Vol.70〜第一部手塚治虫とマンガ〜第二章手塚治虫成功の秘密
物語伝達の最適メディア化③
ビルドウングスロマンの導入
手塚治虫が導入したストーリーはそれまでギャグが主流の他愛ないメディアであったマンガを一変させた。
手塚以前のマンガはあくまで子どもだけのものであり、大人になると自然と読まなくなるというものであったが、手塚が作品に込めたストーリーは豊富な知識と高い教養に裏打ちされたものであり、戦争を体験することで得られた無常観と相まって、その後の日本マンガの原形となる〈主人公が苦悩しながら成長する〉といった展開のものであった。
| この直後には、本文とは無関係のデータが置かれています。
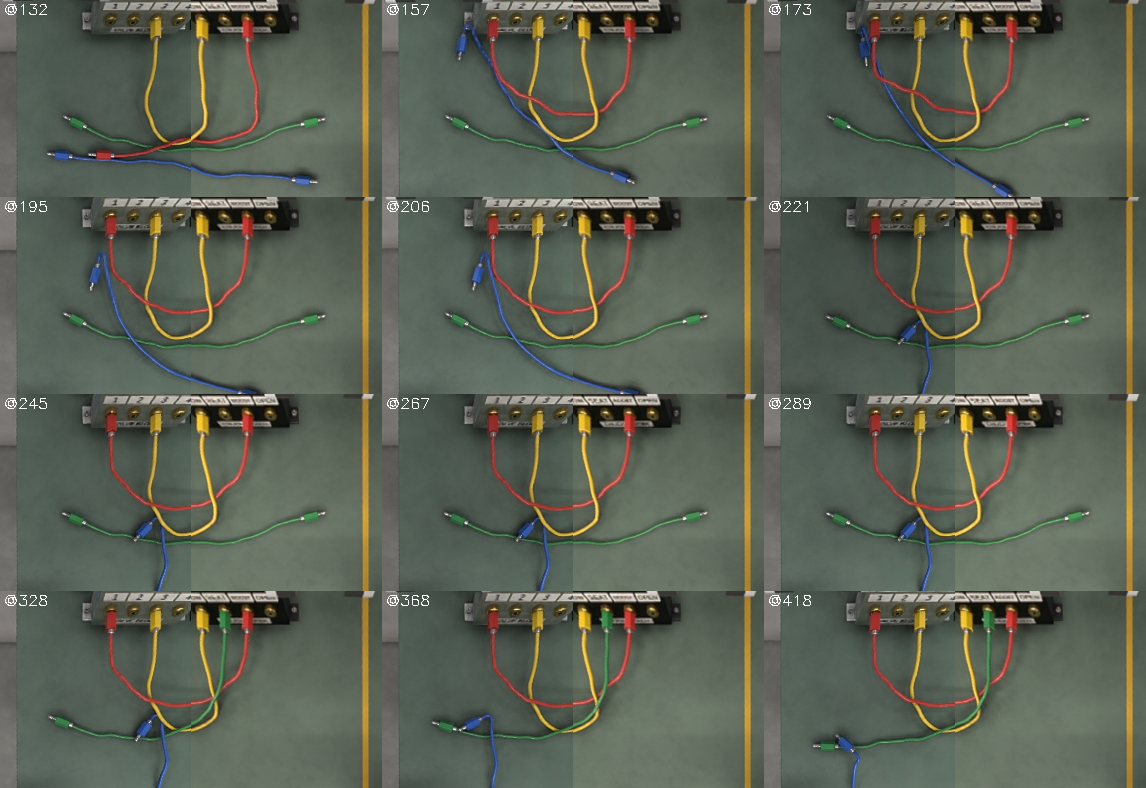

その影響であろうか、日本では『スーパーマン』のようにただ強いばかりのヒーローは支持されない(最近のアメコミ原作の映画スーパーヒーローは大いに悩むようになった。多分に日本の影響を受けていると思われるのだが)。何度も壁にぶつかり、悩みながらもそれを突破して行く。結末にしても決してハッピーエンドばかりではない。戦争体験から来るものであろうが、ヒーローであっても最後に別離や死が訪れる場合もあり、しばしば運命に翻弄される。
手塚を始祖とする日本のマンガに登場するヒーロー、ヒロインは逆境に置かれながら、その中で悩み苦しみながら成長を遂げる。挫折と成長、つまり、手塚のストーリーマンガの本質は内面の成長を伴う「ビルドウングスロマン」なのである。そして、この手塚が試みた「ビルドウングスロマン」的ストーリー展開は、手塚以降のマンガに引き継がれアニメをはじめとする日本のポップカルチャーに大きな影響を与えることになる。